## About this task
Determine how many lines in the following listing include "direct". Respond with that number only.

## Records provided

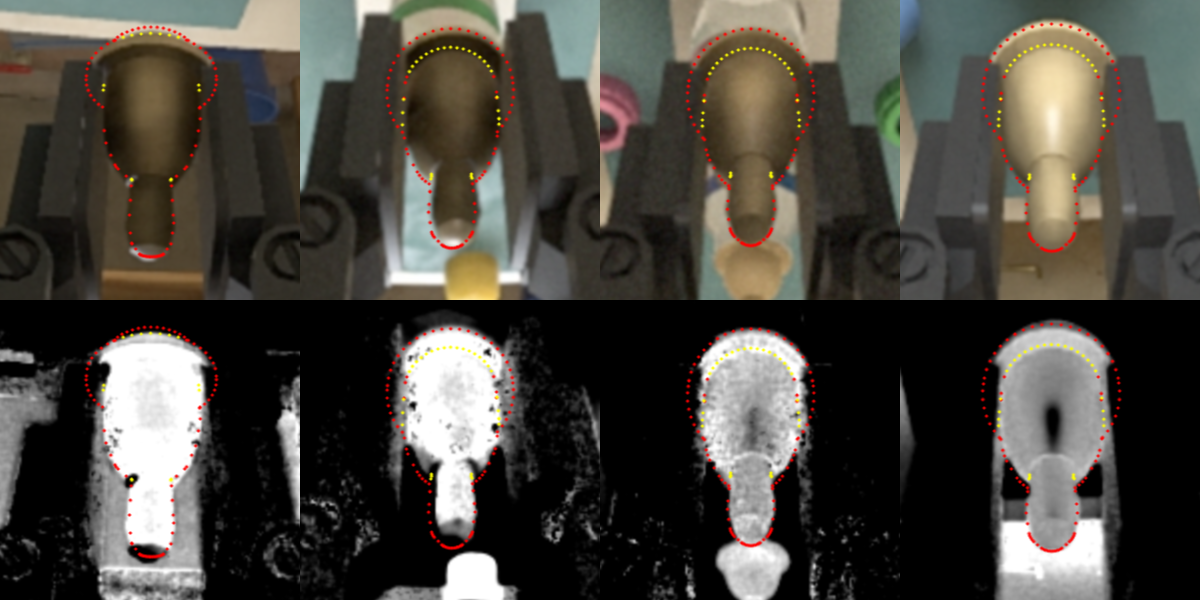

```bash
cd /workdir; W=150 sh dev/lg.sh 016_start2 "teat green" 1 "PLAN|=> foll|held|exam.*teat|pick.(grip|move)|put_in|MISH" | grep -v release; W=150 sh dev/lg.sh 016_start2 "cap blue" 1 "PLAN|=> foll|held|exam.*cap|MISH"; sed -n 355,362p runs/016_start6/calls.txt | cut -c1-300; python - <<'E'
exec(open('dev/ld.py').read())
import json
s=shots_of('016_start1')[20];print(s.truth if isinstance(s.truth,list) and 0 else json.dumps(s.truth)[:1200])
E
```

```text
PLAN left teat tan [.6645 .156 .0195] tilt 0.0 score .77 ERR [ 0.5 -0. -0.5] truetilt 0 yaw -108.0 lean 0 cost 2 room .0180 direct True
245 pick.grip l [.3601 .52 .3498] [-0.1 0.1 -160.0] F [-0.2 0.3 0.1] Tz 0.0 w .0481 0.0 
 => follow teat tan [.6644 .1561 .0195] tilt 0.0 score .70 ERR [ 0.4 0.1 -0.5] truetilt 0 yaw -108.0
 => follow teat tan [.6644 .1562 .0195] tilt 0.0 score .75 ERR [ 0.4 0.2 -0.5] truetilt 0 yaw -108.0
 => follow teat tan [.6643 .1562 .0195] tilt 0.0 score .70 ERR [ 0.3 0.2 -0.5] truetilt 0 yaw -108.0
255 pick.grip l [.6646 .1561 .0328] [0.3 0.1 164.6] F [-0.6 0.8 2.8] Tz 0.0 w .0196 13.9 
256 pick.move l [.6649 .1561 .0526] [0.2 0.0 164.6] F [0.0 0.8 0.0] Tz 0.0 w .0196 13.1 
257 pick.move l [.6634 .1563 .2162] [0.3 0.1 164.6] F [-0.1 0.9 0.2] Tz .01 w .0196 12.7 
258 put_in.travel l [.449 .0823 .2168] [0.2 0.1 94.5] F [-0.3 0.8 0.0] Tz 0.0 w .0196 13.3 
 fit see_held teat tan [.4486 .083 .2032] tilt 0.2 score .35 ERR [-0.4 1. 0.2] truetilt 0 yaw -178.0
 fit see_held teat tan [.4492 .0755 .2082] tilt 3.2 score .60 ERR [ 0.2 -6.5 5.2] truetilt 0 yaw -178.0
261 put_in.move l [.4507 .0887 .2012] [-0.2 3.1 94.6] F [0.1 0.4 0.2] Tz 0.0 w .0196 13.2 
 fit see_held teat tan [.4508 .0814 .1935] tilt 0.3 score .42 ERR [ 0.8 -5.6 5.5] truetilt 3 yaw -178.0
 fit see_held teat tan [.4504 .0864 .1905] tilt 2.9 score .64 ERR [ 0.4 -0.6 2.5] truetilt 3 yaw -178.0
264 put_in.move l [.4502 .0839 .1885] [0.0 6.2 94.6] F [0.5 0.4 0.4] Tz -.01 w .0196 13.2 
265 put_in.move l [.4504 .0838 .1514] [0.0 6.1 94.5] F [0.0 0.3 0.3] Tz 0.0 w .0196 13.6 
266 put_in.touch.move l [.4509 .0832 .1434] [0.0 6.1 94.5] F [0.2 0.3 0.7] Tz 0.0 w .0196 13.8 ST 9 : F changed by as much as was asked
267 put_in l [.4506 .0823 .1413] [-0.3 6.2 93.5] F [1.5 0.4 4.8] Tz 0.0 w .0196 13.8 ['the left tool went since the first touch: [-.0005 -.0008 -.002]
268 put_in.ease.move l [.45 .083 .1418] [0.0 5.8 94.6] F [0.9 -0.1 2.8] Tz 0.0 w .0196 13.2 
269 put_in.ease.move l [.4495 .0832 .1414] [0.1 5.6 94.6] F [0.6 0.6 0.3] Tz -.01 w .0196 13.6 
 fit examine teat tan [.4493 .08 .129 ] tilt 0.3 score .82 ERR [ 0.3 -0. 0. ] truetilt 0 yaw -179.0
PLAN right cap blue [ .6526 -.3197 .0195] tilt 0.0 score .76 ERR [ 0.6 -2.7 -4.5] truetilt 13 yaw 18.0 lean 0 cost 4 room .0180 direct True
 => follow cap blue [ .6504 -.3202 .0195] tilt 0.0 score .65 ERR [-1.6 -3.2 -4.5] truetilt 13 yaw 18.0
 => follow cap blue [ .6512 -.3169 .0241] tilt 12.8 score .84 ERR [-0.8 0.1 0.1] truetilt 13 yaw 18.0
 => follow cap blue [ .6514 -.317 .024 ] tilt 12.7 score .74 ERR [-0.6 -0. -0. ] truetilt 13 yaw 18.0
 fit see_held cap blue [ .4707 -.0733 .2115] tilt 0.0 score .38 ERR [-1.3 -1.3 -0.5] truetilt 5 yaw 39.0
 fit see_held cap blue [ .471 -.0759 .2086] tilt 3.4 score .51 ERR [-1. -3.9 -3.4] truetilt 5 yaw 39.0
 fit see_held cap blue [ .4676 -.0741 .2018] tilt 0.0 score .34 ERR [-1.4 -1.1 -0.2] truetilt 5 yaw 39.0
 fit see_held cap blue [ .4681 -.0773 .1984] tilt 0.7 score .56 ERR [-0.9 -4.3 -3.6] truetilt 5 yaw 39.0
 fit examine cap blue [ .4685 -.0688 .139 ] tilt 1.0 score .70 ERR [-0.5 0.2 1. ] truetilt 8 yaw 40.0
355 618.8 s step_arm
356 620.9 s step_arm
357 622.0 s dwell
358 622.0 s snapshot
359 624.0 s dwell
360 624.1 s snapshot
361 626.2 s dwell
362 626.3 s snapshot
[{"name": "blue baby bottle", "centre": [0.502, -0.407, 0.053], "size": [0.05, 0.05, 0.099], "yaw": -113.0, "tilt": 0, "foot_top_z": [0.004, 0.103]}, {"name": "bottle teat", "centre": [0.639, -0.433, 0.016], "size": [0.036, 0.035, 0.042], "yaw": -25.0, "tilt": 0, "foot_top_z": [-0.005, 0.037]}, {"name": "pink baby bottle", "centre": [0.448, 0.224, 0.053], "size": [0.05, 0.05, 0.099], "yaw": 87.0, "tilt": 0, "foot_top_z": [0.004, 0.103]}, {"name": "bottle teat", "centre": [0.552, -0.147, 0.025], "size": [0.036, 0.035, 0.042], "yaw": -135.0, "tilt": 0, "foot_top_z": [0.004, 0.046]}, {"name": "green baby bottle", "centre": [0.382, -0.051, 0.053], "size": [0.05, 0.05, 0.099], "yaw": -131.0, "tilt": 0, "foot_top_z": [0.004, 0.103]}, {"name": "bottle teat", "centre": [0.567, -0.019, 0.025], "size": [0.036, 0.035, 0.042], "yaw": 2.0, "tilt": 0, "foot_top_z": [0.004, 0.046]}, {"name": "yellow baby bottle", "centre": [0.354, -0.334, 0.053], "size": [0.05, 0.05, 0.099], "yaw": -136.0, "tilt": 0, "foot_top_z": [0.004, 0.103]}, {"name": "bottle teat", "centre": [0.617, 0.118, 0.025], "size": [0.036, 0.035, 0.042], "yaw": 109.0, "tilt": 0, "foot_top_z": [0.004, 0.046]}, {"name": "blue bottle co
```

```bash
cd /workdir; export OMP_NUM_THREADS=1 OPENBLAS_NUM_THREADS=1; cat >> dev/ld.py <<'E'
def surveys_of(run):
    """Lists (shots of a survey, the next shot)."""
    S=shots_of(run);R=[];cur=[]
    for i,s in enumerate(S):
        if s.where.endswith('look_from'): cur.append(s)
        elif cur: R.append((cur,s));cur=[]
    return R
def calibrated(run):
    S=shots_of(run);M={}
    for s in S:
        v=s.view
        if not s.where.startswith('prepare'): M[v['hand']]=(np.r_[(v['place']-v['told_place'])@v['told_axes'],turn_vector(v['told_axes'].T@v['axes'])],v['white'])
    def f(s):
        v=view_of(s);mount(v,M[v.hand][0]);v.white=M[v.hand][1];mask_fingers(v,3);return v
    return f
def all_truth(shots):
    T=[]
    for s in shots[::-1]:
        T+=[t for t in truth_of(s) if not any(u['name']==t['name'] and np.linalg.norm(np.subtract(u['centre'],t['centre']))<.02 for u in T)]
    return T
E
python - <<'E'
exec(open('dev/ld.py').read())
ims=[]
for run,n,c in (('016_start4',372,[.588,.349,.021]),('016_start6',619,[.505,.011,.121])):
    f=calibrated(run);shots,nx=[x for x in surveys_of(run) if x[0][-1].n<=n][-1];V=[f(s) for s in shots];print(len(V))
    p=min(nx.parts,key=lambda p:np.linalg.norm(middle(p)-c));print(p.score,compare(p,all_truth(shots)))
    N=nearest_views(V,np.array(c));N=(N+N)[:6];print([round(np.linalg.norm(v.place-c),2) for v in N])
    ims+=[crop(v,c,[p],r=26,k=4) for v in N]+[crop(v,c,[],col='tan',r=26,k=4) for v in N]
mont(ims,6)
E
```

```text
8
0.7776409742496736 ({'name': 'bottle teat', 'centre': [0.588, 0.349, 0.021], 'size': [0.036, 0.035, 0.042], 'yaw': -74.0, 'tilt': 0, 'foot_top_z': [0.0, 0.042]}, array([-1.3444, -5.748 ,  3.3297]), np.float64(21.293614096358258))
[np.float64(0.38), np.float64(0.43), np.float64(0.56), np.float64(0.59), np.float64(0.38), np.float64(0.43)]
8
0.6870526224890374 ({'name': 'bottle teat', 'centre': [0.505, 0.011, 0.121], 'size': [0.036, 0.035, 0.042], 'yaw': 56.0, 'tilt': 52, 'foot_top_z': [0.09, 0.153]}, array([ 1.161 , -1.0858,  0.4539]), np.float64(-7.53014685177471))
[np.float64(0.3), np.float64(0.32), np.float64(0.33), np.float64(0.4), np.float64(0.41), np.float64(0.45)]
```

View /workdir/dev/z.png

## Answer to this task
2